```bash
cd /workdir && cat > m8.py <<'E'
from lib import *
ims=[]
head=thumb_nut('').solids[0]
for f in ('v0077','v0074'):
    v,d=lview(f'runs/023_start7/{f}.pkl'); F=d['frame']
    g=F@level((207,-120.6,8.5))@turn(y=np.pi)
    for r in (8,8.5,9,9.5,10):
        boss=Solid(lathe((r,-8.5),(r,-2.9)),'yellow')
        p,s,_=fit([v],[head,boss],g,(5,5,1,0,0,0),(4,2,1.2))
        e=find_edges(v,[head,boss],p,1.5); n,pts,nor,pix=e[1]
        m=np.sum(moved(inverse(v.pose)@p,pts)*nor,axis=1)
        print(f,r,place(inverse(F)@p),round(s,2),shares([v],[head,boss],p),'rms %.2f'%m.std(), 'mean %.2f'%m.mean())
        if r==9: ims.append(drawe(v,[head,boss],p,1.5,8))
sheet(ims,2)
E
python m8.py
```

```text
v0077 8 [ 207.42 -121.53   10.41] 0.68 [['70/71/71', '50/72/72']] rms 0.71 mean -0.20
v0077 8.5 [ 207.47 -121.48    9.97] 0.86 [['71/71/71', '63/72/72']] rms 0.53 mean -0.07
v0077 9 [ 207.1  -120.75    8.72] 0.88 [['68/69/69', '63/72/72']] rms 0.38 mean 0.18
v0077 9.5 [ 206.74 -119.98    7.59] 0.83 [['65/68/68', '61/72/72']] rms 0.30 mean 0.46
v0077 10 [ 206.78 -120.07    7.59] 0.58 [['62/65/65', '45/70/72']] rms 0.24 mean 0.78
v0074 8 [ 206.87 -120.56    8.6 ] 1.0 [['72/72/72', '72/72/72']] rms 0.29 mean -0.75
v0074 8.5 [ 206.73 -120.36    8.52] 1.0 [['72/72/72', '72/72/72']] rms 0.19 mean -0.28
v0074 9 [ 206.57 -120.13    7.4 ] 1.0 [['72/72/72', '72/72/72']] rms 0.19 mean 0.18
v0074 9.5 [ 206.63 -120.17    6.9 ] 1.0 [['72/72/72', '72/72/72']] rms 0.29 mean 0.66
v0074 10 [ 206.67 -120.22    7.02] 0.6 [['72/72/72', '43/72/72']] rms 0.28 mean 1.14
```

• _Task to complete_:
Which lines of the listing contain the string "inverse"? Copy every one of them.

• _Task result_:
        m=np.sum(moved(inverse(v.pose)@p,pts)*nor,axis=1)
        print(f,r,place(inverse(F)@p),round(s,2),shares([v],[head,boss],p),'rms %.2f'%m.std(), 'mean %.2f'%m.mean())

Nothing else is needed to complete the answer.